I put my daughter in at 4 months. I work at a nursery though and think its great. Nursery has helped my child as I think it has helped every child I currently work with. They become talkative, confident, all the parents come in and say they never stop going on about us and their friends at home etc. If they start young they dont usually have the tears or settling in process the same as the older ones. So I would be perfectly happy to send all my child at that age whether I was working there or not.

mog76 · 23/03/2010 17:45

my little boy has been 4 full days a week since he was 14 weeks old. i need to work and as the main breadwinner cannot afford to give up work. he's now 16 months.

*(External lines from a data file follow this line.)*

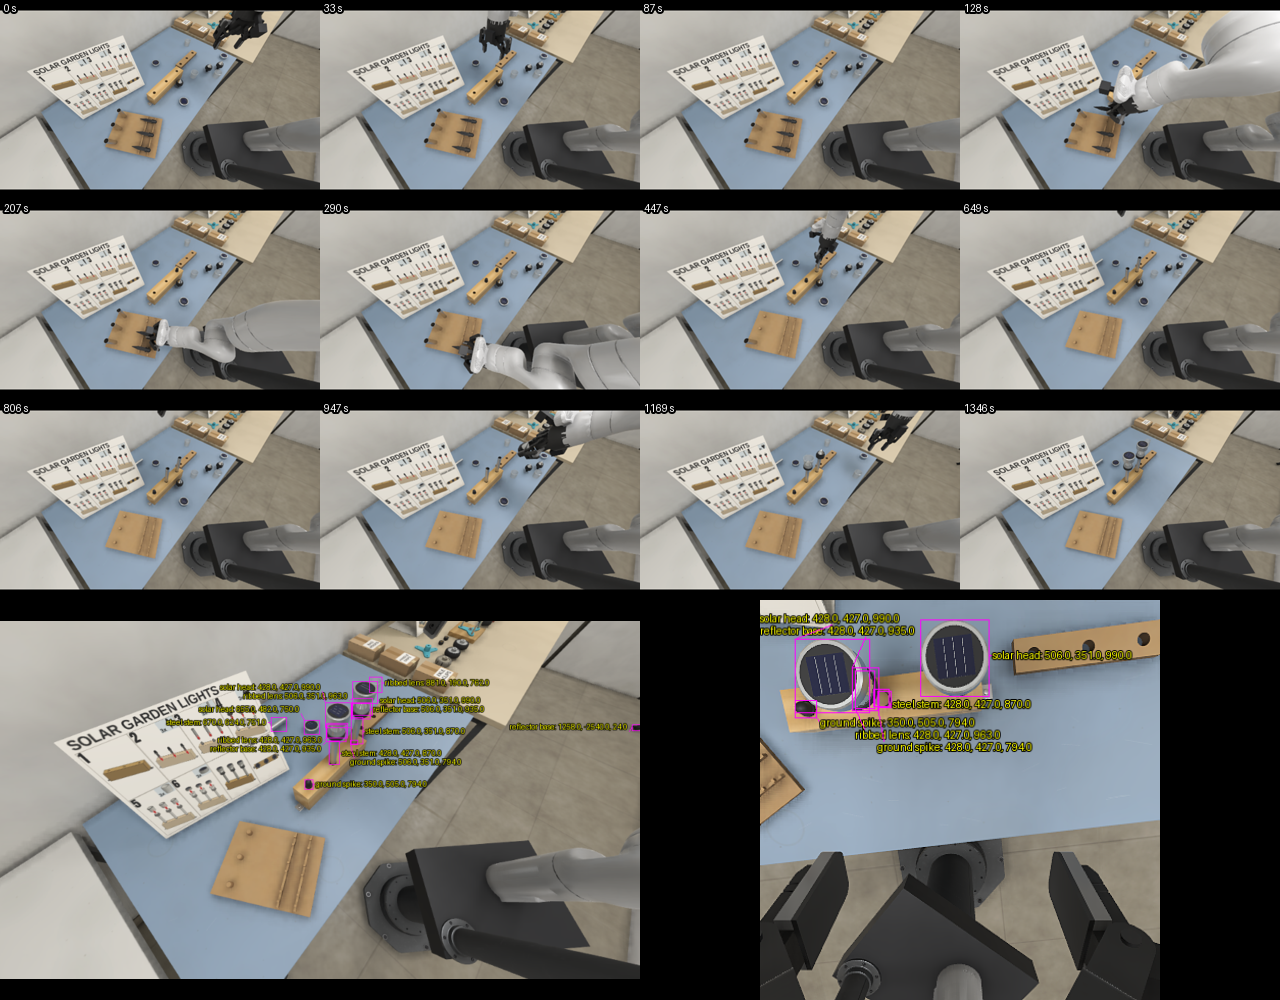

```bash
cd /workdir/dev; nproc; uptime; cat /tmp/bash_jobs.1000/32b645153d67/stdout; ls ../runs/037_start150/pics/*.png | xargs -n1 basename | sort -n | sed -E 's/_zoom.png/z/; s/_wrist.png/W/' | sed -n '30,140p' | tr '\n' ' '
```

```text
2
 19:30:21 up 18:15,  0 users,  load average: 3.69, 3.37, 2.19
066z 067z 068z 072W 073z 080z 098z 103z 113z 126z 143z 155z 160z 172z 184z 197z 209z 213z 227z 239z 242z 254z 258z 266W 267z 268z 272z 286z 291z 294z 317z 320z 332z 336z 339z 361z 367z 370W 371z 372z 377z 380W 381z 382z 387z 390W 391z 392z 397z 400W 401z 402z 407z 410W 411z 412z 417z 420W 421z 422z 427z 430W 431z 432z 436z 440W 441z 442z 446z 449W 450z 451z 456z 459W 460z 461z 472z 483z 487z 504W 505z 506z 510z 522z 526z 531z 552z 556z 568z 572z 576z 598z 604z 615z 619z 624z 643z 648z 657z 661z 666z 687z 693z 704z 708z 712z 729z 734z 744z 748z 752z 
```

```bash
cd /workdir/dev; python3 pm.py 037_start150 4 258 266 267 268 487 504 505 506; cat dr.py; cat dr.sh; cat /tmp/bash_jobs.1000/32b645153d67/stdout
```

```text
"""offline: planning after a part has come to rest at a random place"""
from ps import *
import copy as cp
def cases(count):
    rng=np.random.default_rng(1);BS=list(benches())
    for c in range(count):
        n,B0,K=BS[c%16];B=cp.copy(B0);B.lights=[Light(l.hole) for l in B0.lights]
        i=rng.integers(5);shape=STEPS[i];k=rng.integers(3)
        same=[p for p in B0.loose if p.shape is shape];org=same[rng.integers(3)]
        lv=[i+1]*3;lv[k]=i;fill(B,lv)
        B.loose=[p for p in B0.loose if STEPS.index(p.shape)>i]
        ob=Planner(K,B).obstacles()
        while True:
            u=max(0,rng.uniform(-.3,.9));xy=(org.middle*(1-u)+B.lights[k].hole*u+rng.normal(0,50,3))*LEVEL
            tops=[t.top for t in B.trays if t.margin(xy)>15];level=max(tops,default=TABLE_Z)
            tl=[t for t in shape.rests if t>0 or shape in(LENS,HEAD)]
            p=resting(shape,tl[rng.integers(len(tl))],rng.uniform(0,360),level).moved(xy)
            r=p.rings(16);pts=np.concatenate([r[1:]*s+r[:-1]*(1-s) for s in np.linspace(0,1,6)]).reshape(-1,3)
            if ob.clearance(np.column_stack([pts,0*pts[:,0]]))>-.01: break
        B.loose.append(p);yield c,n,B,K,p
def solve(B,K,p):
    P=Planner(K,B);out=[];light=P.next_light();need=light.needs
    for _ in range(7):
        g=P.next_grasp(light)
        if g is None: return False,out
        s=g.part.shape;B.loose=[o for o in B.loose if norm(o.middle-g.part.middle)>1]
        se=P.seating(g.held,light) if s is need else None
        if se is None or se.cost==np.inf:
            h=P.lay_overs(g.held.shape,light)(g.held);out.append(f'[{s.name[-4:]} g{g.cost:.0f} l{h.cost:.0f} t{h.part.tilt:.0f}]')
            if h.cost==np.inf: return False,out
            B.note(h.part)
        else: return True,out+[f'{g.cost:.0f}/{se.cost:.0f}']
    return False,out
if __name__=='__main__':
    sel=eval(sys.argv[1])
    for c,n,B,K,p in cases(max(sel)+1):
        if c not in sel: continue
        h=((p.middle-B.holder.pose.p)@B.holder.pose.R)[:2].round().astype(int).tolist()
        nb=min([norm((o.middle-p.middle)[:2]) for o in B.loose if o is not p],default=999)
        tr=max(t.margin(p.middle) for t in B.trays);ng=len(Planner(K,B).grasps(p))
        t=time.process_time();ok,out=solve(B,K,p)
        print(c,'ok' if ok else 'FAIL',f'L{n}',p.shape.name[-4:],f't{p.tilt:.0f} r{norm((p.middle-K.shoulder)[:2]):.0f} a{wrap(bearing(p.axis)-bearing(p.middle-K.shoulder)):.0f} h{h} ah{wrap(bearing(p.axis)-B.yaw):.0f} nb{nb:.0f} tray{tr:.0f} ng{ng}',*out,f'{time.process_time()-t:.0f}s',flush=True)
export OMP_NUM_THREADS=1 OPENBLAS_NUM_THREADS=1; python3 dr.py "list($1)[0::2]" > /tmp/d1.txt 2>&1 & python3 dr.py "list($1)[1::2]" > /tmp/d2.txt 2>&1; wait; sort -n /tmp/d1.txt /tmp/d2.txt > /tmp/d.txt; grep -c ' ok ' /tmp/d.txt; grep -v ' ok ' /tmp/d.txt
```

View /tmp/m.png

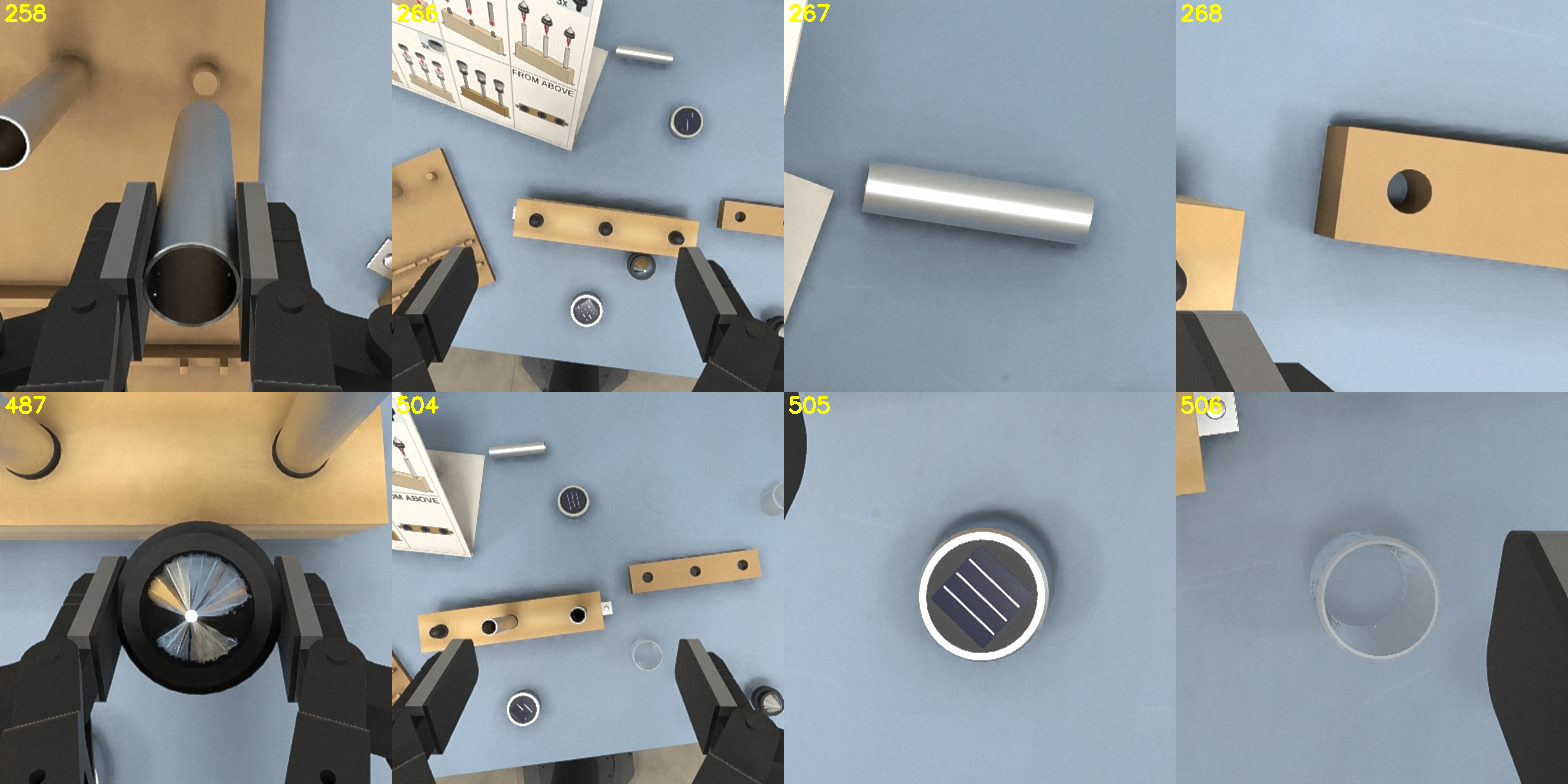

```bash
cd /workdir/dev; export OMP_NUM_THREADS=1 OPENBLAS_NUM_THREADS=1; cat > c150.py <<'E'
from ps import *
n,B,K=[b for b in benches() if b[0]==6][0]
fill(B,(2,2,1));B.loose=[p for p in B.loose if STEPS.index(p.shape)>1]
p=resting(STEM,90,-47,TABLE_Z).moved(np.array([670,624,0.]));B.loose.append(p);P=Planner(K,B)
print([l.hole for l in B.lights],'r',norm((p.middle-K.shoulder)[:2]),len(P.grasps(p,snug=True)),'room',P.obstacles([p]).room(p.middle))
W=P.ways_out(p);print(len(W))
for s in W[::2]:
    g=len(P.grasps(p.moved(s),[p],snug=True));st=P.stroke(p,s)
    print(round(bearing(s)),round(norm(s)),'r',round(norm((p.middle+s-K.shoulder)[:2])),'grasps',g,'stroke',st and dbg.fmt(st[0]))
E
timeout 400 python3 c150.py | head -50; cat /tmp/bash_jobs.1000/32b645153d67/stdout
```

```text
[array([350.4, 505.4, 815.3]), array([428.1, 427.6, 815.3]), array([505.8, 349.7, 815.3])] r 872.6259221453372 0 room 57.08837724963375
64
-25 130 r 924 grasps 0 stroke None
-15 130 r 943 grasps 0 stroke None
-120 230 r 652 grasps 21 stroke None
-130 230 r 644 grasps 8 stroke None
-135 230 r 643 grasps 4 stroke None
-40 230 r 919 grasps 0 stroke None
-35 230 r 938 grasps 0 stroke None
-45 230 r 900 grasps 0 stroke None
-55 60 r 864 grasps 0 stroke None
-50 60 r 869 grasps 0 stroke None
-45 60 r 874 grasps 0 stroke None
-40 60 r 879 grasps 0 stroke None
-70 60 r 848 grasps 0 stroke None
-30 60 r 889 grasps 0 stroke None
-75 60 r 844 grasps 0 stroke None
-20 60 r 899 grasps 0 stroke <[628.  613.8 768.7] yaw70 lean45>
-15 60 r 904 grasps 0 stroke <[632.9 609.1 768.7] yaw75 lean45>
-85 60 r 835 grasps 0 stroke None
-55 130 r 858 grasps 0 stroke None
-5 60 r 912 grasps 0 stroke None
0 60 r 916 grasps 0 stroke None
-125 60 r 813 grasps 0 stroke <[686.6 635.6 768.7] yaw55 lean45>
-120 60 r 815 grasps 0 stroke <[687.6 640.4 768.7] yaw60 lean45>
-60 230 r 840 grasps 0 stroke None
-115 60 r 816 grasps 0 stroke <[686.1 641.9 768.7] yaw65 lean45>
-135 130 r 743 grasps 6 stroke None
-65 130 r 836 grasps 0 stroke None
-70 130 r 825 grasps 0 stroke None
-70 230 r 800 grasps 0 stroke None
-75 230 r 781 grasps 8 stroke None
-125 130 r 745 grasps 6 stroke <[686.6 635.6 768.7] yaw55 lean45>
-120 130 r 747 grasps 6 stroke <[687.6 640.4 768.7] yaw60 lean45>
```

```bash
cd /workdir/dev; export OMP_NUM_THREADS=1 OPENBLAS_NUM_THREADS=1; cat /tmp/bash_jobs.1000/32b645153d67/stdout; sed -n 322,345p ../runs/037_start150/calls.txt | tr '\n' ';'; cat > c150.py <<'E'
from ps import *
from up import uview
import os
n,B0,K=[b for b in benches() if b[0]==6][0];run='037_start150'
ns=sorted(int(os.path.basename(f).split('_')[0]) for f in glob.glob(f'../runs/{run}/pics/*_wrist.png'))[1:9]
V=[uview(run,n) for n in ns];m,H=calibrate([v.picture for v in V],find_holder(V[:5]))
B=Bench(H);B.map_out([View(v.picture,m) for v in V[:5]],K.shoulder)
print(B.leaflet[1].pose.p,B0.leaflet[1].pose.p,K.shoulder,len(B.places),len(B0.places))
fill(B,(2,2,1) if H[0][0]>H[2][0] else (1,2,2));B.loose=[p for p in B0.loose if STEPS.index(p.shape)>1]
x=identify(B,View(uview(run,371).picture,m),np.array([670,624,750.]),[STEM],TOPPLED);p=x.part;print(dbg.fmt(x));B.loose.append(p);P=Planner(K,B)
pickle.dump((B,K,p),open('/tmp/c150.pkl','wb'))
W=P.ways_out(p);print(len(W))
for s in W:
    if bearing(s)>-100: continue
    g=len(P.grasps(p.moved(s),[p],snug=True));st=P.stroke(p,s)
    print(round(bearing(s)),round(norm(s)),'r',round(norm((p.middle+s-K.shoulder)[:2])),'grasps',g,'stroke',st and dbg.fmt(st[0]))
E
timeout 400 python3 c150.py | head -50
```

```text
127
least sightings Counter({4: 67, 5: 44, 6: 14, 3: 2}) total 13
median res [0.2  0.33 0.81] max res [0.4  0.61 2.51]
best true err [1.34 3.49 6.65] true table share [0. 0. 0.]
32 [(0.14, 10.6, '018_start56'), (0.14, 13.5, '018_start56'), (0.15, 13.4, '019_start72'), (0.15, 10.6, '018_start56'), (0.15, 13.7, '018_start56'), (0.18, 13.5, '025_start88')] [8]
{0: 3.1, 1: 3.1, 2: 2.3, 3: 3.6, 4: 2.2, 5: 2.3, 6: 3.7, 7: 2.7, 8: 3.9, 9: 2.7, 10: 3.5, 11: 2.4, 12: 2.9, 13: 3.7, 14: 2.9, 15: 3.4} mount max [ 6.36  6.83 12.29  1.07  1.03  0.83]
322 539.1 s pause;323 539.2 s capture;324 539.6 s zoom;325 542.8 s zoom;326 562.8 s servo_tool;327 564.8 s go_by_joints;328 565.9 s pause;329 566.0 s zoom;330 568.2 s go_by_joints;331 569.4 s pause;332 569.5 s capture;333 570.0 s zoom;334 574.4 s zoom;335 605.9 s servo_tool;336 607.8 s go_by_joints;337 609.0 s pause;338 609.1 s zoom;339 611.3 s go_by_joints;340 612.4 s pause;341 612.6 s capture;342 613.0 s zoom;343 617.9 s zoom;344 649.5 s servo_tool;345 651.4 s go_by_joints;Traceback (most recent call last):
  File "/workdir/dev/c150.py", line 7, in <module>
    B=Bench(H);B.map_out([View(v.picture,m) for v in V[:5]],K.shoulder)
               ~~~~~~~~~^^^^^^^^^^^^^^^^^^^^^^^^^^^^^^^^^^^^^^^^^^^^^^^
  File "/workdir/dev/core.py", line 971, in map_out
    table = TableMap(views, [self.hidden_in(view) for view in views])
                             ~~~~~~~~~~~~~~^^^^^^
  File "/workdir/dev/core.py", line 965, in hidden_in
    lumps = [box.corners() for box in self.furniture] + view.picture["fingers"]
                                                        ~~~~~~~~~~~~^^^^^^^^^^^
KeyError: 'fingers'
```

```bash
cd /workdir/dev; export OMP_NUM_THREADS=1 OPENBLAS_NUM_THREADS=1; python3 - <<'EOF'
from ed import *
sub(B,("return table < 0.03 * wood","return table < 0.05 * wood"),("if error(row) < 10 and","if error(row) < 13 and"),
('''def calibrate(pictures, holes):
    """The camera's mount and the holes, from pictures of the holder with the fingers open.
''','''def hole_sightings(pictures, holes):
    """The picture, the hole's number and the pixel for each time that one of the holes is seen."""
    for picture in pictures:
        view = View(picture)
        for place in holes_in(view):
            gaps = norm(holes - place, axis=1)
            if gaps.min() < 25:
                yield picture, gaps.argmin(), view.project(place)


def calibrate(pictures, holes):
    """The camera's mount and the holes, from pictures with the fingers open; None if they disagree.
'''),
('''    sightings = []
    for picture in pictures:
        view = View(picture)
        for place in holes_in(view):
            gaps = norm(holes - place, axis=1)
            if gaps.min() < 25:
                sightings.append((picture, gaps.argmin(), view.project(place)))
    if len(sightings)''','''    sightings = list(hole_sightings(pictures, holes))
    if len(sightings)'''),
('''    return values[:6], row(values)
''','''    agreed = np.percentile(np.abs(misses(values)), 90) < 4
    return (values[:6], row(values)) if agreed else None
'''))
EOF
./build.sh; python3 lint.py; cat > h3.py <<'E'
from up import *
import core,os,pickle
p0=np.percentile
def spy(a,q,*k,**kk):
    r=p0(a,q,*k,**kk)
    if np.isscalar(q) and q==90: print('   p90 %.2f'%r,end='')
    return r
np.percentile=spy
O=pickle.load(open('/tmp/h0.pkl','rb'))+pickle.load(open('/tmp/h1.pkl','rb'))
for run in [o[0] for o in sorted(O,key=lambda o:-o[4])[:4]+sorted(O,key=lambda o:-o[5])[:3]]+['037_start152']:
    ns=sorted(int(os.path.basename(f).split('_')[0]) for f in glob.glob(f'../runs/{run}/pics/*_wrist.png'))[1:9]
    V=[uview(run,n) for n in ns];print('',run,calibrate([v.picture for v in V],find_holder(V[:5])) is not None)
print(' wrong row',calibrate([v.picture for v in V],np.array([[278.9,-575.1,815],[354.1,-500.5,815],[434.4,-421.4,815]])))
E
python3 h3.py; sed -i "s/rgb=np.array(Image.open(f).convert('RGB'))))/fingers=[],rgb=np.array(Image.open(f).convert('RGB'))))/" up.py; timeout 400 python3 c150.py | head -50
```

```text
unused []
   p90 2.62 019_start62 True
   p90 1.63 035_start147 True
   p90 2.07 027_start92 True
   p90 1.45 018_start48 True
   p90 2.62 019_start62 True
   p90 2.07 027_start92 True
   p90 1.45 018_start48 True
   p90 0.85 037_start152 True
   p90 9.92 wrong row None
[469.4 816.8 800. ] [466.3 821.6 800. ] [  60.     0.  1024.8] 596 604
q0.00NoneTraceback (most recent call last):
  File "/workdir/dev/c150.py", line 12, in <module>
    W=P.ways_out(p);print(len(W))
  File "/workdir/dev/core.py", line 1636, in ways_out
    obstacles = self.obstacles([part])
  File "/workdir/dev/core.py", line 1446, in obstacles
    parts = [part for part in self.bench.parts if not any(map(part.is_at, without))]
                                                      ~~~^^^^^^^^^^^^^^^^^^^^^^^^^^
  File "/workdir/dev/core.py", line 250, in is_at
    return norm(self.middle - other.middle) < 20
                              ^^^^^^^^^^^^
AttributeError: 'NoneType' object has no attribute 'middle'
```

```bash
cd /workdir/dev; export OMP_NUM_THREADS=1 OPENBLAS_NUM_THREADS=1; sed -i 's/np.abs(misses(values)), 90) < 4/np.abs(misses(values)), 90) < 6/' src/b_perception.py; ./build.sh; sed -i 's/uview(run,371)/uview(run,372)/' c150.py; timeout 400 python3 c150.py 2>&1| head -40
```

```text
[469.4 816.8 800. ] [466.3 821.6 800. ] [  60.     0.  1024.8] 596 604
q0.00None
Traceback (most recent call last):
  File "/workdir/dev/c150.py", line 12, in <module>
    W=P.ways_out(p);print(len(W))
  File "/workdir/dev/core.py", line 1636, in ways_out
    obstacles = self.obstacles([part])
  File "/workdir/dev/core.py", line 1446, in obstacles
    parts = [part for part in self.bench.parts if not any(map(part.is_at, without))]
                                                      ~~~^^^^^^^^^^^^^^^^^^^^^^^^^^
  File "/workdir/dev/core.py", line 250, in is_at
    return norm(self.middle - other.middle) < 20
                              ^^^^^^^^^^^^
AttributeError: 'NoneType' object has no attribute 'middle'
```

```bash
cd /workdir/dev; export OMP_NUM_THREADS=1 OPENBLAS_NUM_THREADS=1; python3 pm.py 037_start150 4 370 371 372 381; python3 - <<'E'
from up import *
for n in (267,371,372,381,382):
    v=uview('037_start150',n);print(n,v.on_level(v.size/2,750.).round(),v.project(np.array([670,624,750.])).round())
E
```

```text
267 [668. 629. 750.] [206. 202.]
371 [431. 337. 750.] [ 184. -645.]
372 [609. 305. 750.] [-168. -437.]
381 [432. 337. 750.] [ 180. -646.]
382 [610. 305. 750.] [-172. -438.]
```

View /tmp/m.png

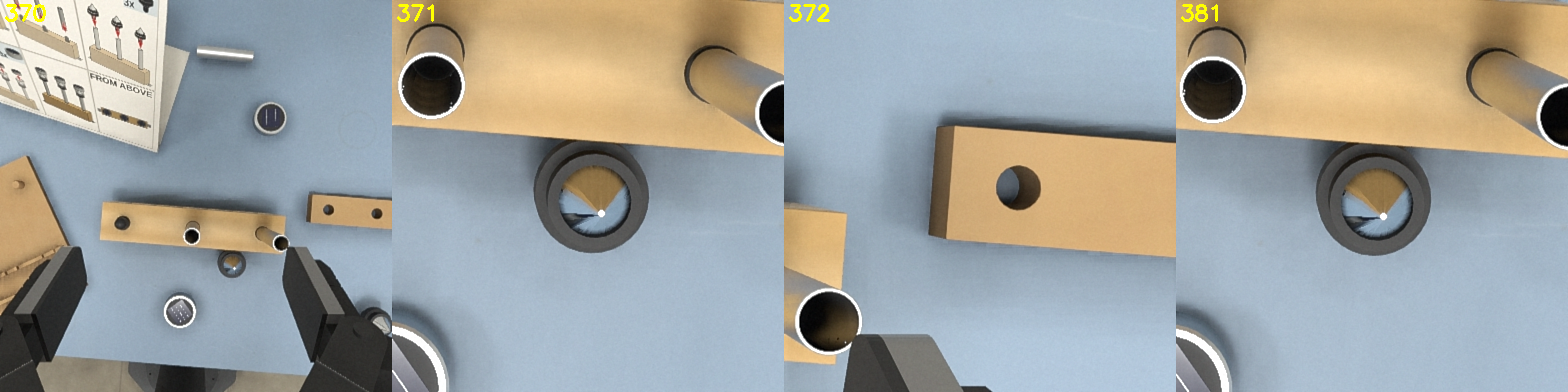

however, he has LOVED every minute of it. at the nursery he attends the variety of activities is amazing - they have weekly yoga lessons, almost daily walks to the local park and outings, activities and toys that vary each day. it's certainly not 10 hours staring at the same four walls. he adores his key worker but also all the other ladies who work in the room (which is one reason I wanted a nursery over a childminder, so he could get used to different people, different races etc as I didn't like the idea of 1 childminder only and it being "home from home", or a "home" substitute). It's not home - it's nursery. He also loves his "friends", who he shouts for every morning as he arrives.
Compared to others of his age he is also very good with his vocab, physical dexterity and understanding. Whether this is down to nursery or not, I don't know but, as far as I'm concerned, it really is the best thing I've ever done!
I suspect that it's very true - if Mum is happy, then the kid usually is too, but I also genuinely feel he has benefited from being in such an environment.